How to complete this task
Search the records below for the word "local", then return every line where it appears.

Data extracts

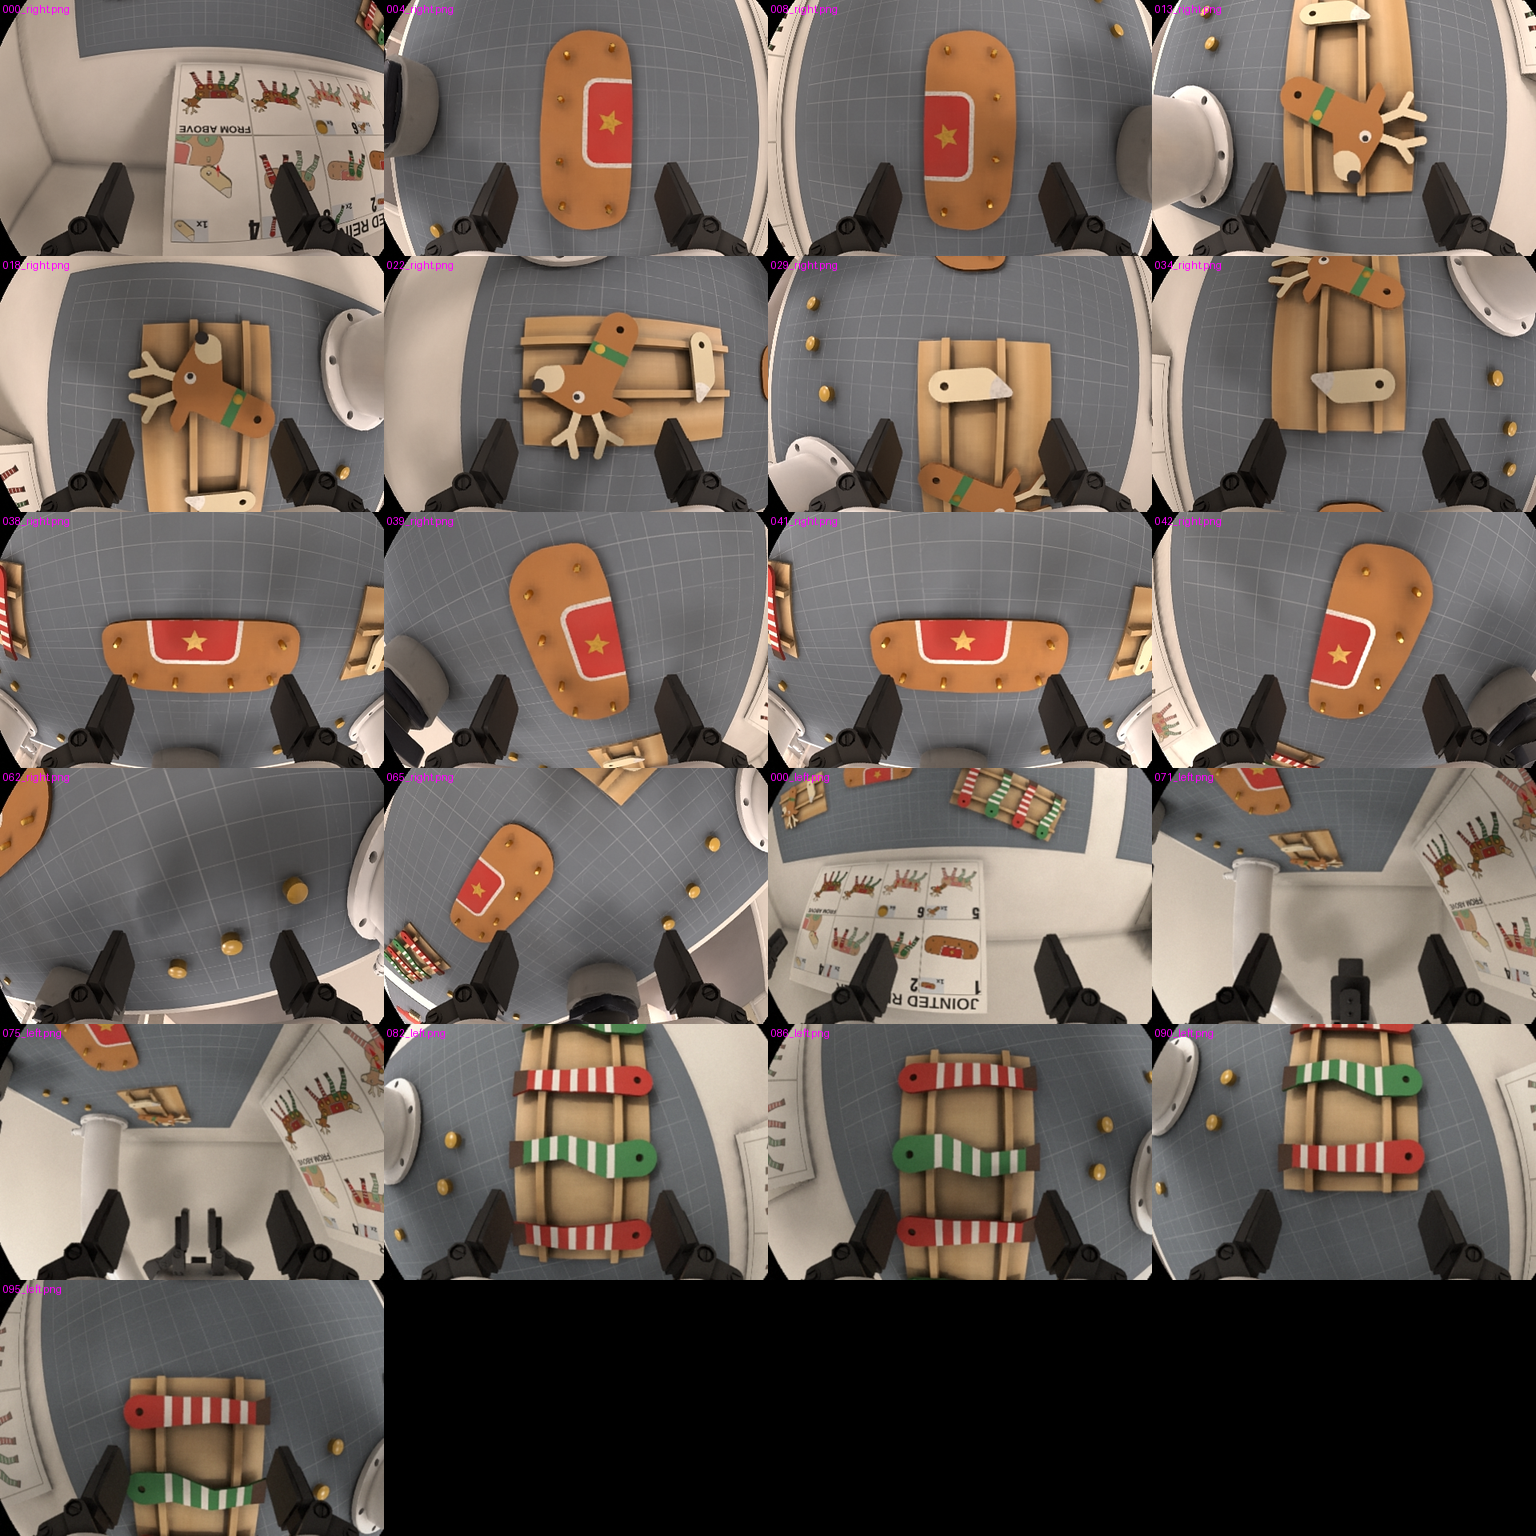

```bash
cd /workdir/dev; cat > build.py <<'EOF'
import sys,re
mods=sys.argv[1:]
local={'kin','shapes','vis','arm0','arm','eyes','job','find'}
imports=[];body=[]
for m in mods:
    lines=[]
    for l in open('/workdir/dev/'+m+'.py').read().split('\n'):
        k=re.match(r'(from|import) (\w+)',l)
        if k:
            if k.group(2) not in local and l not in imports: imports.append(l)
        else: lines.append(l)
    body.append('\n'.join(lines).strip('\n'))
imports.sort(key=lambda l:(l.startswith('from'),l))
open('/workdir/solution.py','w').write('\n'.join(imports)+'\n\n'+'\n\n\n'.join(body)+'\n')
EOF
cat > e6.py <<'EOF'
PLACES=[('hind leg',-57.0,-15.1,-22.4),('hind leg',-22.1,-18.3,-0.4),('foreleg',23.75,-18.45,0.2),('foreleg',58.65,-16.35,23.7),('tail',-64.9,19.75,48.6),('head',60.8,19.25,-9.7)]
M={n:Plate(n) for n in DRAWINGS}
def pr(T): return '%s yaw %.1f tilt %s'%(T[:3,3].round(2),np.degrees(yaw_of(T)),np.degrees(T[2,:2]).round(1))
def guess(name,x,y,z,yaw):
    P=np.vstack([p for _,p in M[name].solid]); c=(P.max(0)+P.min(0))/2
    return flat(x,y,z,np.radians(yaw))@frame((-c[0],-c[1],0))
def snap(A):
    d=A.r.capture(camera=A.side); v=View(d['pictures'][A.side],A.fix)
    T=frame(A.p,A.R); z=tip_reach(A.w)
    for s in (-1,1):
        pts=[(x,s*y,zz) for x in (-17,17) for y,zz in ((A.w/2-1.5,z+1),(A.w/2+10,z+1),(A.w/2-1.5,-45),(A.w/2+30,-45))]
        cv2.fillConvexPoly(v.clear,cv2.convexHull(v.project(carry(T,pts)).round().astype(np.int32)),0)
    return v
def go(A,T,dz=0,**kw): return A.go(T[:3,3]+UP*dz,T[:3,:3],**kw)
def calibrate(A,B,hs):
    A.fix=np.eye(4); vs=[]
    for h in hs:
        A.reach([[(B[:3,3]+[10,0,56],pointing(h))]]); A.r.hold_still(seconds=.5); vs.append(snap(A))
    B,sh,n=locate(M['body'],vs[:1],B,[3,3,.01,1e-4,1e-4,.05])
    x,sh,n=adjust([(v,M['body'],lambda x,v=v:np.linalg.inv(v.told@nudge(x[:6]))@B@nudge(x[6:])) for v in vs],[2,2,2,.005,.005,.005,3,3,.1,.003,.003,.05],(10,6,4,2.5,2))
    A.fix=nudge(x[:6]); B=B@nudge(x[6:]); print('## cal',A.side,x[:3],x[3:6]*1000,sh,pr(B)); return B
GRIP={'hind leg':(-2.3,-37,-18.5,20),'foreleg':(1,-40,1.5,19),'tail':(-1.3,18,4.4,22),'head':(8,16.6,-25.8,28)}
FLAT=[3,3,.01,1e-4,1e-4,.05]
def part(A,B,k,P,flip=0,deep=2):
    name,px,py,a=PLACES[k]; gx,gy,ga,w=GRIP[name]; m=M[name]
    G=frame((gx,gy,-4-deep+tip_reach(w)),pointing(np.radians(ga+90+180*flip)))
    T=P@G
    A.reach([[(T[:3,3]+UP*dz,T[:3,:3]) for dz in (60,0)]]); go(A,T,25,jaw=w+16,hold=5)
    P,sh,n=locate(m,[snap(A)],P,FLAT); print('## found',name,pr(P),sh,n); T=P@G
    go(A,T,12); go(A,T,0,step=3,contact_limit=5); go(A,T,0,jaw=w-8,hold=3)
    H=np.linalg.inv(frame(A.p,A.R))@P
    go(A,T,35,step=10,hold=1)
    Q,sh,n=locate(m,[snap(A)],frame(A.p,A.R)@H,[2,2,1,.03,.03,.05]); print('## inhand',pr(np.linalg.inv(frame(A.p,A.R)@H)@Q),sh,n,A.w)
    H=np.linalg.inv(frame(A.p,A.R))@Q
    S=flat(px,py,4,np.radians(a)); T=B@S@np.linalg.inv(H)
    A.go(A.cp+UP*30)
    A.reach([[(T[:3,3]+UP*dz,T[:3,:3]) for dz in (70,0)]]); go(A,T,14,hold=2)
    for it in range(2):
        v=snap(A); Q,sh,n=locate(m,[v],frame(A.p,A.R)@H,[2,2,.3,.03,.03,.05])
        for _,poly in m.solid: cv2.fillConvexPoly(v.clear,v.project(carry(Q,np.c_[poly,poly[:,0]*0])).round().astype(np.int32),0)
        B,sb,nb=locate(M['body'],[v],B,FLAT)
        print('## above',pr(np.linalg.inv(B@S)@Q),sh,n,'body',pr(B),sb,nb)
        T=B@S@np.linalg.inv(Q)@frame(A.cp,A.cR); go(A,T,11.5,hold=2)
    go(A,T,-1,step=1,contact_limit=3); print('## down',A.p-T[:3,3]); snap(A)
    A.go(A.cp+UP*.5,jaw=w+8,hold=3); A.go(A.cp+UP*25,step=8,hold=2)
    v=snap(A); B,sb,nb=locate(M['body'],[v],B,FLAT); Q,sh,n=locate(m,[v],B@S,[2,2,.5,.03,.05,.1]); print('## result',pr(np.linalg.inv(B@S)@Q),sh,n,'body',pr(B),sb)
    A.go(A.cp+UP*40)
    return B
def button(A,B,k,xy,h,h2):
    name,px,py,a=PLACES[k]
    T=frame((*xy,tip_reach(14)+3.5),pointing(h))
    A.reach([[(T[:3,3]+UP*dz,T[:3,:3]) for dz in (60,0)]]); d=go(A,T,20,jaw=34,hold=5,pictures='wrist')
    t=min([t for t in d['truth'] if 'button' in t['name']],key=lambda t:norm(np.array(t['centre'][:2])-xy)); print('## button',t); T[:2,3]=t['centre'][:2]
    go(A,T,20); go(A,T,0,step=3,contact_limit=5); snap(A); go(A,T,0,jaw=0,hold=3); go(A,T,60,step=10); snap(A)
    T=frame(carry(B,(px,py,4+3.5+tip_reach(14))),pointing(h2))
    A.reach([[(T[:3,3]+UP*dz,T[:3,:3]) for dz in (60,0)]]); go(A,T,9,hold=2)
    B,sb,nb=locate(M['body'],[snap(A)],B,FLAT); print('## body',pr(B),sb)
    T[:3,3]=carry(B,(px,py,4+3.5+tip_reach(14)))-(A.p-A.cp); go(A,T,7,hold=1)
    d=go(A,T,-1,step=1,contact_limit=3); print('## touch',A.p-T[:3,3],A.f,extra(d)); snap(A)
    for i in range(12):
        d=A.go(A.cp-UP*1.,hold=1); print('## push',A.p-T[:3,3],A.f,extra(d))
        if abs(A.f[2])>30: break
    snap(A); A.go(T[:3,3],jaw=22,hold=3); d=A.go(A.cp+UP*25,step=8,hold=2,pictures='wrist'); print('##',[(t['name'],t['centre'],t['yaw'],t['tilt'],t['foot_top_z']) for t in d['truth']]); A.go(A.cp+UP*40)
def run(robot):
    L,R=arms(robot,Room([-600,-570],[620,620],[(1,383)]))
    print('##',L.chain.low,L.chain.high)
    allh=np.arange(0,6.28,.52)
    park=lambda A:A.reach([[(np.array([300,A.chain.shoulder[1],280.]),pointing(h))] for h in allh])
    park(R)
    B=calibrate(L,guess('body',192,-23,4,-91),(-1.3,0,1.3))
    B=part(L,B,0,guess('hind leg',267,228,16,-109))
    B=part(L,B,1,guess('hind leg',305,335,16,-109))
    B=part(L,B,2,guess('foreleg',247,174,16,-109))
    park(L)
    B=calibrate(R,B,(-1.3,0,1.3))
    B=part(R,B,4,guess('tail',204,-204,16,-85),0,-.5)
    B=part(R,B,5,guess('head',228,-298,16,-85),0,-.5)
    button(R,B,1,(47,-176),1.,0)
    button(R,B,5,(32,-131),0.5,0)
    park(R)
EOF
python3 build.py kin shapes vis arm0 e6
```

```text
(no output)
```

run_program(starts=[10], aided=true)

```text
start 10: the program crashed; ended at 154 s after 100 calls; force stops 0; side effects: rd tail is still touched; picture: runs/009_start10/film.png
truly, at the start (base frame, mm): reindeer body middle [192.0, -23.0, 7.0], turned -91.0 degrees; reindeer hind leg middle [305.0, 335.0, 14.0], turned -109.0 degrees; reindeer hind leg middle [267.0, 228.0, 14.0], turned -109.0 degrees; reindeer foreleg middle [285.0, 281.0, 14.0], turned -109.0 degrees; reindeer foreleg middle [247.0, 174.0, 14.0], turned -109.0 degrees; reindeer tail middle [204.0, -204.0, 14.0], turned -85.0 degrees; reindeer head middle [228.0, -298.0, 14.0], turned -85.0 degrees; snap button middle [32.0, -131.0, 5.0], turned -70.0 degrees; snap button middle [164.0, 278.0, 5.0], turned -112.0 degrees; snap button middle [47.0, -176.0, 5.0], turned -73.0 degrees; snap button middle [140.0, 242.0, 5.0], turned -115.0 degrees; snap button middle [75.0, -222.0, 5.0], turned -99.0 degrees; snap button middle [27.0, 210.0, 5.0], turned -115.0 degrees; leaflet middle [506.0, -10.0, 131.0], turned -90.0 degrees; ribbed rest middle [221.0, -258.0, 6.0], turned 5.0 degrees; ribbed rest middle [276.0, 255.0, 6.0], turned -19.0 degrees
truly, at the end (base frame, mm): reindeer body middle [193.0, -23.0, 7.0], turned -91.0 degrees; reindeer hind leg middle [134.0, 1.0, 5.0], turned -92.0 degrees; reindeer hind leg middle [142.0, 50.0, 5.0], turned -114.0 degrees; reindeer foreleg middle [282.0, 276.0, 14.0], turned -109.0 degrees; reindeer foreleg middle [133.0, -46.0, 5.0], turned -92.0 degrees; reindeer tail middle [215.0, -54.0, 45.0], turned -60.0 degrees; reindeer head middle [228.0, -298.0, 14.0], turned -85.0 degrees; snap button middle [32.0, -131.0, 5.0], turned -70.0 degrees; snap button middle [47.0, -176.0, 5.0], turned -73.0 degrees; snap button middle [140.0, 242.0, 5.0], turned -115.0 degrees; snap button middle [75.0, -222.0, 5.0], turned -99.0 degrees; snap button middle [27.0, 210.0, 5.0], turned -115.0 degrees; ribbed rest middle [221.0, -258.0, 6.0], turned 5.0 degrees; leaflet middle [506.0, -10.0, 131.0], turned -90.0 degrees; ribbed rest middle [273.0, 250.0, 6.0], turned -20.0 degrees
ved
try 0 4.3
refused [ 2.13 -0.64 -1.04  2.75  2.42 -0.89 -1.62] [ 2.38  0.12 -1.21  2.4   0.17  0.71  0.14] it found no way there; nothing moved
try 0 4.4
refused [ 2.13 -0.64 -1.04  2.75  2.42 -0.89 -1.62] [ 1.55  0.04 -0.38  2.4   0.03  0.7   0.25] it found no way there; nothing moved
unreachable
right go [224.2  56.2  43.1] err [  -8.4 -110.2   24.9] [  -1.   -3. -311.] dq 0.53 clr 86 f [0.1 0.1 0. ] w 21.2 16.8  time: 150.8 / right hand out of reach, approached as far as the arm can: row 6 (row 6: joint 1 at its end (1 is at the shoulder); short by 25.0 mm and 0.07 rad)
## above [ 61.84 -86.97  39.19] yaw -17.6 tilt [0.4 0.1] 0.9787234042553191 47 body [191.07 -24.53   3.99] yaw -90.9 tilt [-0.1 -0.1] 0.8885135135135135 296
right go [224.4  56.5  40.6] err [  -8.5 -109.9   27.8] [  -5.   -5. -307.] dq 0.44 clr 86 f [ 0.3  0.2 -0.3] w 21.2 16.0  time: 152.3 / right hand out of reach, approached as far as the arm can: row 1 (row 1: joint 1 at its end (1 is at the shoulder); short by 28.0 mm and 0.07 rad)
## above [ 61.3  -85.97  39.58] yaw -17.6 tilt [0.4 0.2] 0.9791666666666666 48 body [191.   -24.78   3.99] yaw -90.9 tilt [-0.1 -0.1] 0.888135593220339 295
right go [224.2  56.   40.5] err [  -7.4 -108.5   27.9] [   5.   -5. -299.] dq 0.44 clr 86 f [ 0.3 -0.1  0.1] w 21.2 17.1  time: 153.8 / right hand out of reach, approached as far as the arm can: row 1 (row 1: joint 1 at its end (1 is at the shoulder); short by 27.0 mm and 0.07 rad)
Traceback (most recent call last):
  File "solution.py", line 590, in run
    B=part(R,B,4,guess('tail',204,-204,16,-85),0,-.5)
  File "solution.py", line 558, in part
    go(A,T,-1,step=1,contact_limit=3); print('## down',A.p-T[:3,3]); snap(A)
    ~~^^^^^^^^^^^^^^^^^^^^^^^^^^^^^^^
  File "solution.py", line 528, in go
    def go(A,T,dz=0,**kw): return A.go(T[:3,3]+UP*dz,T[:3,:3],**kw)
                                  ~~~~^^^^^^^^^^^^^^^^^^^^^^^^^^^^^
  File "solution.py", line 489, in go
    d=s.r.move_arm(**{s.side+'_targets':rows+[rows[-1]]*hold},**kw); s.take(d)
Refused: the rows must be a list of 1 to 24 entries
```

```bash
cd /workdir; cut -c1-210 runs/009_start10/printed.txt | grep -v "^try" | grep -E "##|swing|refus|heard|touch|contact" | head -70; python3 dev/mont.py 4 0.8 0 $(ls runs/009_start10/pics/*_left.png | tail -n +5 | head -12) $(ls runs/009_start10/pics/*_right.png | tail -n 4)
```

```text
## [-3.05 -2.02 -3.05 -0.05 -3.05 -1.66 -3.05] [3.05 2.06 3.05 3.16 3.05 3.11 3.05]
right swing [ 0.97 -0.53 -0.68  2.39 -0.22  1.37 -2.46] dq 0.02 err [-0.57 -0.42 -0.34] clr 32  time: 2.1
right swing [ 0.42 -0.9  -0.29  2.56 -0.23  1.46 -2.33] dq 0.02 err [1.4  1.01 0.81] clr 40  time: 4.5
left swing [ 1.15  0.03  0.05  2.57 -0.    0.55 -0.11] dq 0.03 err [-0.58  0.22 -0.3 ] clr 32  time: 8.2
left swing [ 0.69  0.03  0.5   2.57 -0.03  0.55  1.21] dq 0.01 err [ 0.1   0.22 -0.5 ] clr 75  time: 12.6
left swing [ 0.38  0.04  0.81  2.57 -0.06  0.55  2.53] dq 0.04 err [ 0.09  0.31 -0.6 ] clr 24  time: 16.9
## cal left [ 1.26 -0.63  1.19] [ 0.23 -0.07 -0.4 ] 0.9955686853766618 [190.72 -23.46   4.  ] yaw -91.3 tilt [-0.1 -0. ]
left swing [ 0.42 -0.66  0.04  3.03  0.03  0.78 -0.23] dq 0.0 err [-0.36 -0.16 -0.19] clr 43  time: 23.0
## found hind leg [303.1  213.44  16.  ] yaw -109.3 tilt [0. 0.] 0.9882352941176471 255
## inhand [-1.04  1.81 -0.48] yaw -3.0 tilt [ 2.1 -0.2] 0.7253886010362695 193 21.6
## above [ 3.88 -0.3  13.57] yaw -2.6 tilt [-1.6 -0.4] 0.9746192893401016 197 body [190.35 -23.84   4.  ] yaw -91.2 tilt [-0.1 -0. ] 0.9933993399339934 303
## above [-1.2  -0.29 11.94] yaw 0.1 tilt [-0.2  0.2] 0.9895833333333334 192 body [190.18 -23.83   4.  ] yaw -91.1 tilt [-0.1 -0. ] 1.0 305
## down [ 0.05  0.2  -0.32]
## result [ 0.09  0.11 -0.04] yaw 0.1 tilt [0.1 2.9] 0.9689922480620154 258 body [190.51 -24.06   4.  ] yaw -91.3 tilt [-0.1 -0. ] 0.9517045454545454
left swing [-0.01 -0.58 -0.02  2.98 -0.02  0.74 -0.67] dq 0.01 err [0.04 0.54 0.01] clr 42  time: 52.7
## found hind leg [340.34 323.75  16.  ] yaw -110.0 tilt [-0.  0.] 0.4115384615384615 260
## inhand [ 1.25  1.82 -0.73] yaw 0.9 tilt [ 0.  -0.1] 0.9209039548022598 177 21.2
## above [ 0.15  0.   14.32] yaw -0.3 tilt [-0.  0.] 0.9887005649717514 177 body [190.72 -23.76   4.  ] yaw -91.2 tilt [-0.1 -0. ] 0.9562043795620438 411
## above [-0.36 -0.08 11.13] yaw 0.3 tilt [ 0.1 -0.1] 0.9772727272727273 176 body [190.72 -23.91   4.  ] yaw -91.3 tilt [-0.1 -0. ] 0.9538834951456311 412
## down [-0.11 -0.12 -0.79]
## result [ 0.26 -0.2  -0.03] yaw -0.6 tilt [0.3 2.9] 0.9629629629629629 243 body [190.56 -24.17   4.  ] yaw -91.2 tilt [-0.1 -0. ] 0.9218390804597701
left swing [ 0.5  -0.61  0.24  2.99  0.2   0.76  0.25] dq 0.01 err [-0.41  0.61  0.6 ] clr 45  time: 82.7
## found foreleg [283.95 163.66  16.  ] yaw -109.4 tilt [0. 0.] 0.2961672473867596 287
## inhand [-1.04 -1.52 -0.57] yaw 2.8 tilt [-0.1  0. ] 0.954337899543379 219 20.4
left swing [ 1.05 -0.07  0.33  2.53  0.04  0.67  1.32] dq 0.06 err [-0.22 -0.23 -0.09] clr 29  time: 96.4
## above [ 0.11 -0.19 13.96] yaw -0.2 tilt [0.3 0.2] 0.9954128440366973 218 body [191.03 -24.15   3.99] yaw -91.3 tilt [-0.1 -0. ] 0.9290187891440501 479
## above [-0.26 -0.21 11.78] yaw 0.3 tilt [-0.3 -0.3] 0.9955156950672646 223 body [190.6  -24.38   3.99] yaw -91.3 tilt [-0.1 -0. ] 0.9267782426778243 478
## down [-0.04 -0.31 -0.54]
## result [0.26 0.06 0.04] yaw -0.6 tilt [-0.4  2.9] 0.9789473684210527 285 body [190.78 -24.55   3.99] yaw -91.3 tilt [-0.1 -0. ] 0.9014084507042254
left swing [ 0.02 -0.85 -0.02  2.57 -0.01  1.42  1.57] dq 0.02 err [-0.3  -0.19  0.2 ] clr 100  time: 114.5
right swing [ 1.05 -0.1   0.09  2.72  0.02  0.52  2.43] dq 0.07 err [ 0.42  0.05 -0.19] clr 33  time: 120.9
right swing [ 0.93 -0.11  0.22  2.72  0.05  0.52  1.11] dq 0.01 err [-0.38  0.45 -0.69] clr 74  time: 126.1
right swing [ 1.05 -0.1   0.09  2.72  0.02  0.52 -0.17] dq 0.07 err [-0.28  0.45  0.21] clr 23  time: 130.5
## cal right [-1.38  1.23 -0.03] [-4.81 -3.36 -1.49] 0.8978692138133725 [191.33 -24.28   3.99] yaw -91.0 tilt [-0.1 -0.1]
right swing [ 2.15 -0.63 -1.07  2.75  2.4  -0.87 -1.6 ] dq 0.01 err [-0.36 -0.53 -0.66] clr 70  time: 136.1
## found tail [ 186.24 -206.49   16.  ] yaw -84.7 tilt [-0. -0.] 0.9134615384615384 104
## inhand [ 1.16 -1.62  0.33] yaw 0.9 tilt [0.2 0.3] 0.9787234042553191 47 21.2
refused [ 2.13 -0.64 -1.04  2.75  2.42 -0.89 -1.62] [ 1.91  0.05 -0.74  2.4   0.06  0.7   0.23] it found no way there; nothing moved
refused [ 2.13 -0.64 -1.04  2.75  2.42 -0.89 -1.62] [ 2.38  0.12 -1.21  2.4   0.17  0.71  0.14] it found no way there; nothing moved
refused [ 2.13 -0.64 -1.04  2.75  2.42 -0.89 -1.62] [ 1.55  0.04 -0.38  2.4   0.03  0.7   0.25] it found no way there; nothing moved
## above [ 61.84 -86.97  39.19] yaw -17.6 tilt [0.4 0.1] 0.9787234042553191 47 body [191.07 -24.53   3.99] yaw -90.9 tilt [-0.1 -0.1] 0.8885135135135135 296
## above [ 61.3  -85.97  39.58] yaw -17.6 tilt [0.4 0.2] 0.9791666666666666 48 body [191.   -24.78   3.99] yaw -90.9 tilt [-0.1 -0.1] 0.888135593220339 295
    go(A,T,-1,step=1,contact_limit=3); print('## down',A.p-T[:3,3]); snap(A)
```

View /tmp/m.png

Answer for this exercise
local={'kin','shapes','vis','arm0','arm','eyes','job','find'}
            if k.group(2) not in local and l not in imports: imports.append(l)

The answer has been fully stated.